Если бы был Коншин голоден и трезв, послал бы эту девчонку ко всем чертям и ушел бы, но сейчас, когда погасил свет и услышал шелест стягиваемой Женькой одежды, выпитое ударило в голову — нечасто выдавался ему в скудной, почти монашеской жизни такой случай, и он стал тоже раздеваться…
…В шесть утра, невыспавшийся, с головной болью и противным ощущением от случившегося, он вывел по черной лестнице Женьку. Она выглядела значительно бодрее и даже улыбалась, что привело его в раздражение.
— Ну, дурочка, и зачем все это было? Знал бы я, что поперлась ты ко мне невинности лишаться, я б и на порог тебя не пустил, — и жалко ему ее было, и злился на нее.
— Зачем вы так? — лениво попрекнула она. — Ну чего теперь говорить?
Верно, говорить сейчас и глупо и бестактно, тем более что у Женьки был вполне довольный вид, будто совершила она все задуманное, — и когда он, выплескивая досаду, опять начал выговаривать ей, она махнула рукой и таким же ленивым, снисходительным тоном, улыбаясь своей дурацкой улыбкой, заявила:
— Еще вчера вечером сказала же — гуляю я…

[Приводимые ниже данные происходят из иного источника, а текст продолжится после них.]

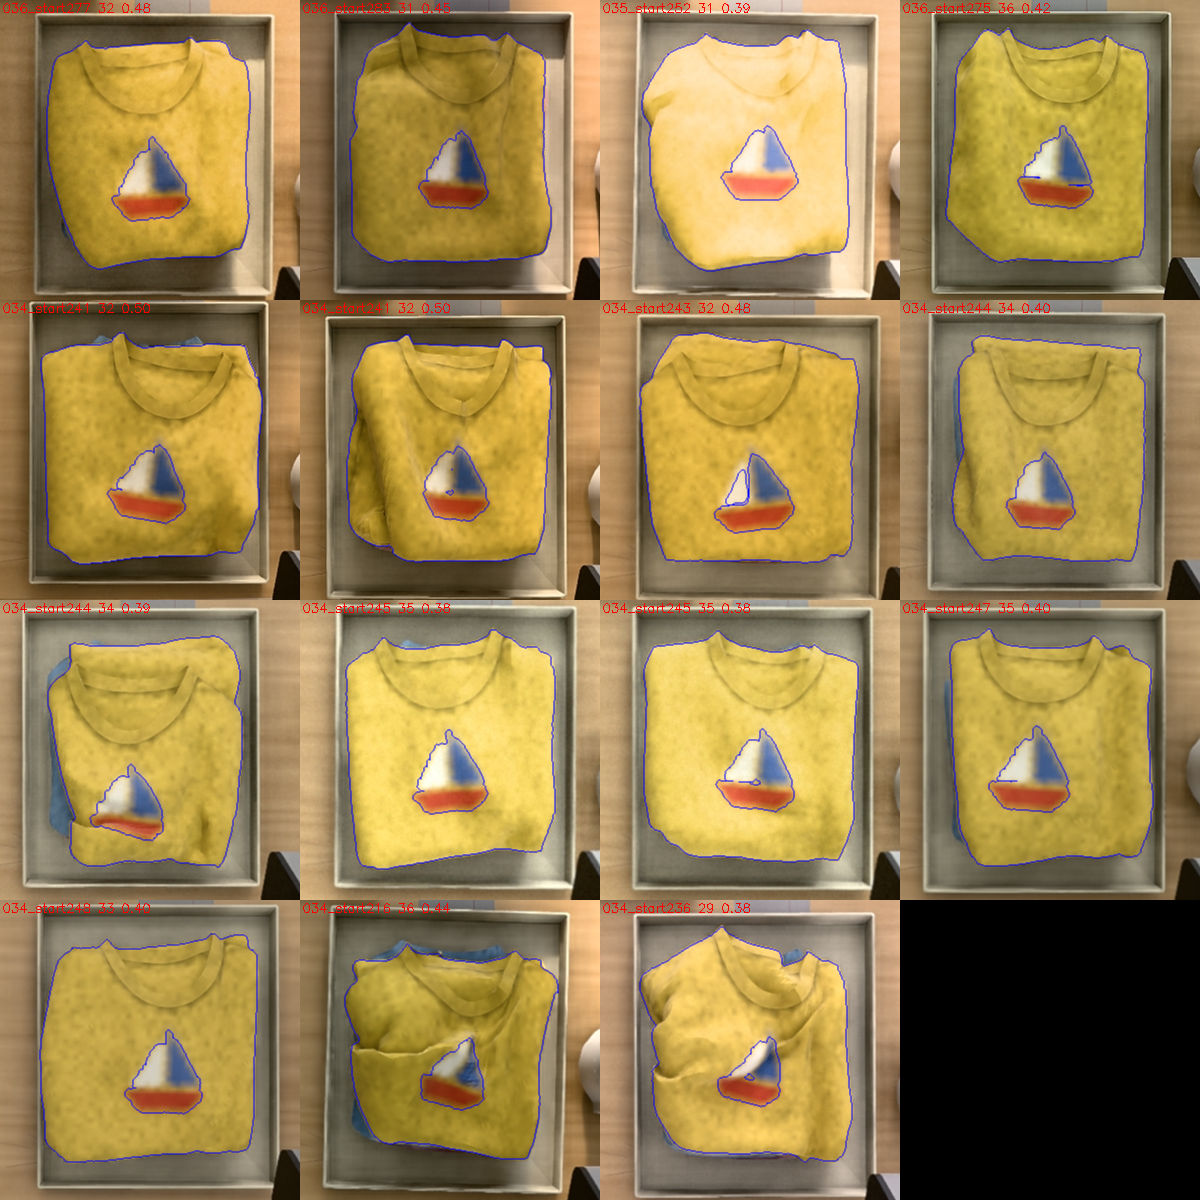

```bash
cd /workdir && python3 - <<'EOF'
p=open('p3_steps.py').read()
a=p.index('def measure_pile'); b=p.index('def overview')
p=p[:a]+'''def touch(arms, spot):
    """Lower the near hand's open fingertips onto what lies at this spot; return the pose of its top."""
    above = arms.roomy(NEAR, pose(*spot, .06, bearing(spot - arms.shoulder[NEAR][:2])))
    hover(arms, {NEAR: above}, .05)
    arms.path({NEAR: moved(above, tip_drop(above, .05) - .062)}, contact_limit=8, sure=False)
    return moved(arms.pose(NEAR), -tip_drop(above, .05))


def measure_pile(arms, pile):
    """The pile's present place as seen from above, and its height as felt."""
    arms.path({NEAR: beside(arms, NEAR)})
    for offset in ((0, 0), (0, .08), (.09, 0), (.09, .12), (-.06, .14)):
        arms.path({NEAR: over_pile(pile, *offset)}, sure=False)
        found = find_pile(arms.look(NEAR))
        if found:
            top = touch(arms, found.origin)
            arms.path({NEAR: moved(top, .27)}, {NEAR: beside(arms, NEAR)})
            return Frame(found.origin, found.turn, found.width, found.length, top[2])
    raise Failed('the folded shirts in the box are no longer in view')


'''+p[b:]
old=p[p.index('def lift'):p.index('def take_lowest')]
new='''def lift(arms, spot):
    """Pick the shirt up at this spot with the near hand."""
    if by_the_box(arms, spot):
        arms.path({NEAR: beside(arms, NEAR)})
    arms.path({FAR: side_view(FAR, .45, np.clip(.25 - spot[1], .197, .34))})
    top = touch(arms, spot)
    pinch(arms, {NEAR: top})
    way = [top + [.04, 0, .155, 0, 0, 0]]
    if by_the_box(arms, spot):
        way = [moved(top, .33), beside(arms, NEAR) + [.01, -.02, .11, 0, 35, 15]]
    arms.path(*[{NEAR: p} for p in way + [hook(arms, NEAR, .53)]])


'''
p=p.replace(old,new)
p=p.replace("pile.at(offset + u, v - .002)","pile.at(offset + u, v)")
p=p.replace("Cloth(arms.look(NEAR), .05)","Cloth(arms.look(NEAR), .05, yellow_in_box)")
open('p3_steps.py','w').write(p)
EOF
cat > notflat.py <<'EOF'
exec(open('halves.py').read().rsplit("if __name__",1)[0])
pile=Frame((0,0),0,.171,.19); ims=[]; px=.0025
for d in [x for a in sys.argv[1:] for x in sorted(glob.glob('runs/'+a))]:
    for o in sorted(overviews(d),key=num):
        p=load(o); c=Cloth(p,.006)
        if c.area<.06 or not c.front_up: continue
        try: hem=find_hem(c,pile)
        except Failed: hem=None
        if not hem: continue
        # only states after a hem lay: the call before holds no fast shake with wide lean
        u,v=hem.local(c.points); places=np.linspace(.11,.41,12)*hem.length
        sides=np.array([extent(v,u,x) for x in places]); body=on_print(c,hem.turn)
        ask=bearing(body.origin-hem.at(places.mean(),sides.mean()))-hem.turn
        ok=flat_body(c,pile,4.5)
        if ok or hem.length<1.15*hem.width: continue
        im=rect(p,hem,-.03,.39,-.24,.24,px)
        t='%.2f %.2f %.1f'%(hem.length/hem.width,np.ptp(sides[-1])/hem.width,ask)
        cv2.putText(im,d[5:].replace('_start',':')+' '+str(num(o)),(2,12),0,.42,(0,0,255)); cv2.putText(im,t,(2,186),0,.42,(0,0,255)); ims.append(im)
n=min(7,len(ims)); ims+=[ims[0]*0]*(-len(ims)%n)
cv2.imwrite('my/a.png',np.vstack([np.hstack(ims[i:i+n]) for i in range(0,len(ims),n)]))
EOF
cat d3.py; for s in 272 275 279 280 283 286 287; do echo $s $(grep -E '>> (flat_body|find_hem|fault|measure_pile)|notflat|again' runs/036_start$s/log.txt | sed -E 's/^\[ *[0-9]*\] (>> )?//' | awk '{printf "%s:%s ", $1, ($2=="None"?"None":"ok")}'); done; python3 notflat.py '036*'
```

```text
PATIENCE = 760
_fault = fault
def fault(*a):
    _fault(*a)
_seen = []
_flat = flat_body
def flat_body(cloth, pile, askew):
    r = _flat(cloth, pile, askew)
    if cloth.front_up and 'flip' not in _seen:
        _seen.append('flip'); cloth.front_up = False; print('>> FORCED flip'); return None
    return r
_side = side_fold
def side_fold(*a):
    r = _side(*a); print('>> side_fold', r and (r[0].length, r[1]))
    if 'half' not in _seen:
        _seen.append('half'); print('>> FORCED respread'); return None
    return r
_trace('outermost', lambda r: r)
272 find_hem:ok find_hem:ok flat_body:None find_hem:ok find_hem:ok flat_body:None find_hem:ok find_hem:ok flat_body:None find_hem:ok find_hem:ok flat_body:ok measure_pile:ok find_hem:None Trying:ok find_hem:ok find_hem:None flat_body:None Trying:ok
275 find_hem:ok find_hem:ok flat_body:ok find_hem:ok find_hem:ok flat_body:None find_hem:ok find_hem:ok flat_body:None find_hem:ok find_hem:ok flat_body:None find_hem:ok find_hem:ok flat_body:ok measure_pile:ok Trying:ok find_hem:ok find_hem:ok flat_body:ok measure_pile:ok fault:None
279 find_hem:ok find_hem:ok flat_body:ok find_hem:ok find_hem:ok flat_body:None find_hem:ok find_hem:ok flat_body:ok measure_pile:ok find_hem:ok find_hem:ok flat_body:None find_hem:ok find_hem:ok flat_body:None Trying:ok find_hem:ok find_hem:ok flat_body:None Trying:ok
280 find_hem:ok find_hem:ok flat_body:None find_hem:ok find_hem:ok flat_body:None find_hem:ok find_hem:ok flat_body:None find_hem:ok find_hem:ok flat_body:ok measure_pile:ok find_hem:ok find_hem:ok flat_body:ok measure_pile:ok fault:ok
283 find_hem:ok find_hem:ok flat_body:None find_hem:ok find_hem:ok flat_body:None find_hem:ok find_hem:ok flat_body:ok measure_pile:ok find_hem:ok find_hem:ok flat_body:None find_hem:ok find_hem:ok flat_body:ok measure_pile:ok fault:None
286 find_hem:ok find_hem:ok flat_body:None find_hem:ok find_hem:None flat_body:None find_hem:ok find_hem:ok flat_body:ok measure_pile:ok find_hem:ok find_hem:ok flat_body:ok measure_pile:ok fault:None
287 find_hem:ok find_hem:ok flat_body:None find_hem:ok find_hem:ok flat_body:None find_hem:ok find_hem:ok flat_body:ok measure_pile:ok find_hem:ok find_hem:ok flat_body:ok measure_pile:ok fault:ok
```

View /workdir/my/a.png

— И в это «гулянье», значит, входило…
— Ага, — прервала она. — Я так решила, понравится кто, тогда… Ну а вы — ничего. Я к вам приходить буду, хорошо?
— Нет уж, дудки, — выпалил он. — Этого мне еще не хватало.
— Разве я не понравилась вам? — удивилась она.
— При чем здесь понравилась, не понравилась? Девчонка ты сопливая.
— Я не сопливая… Можно подумать, вам уж очень много лет.
— Много, милая. Двадцать семь уже.
— Подумаешь, — небрежно бросила она.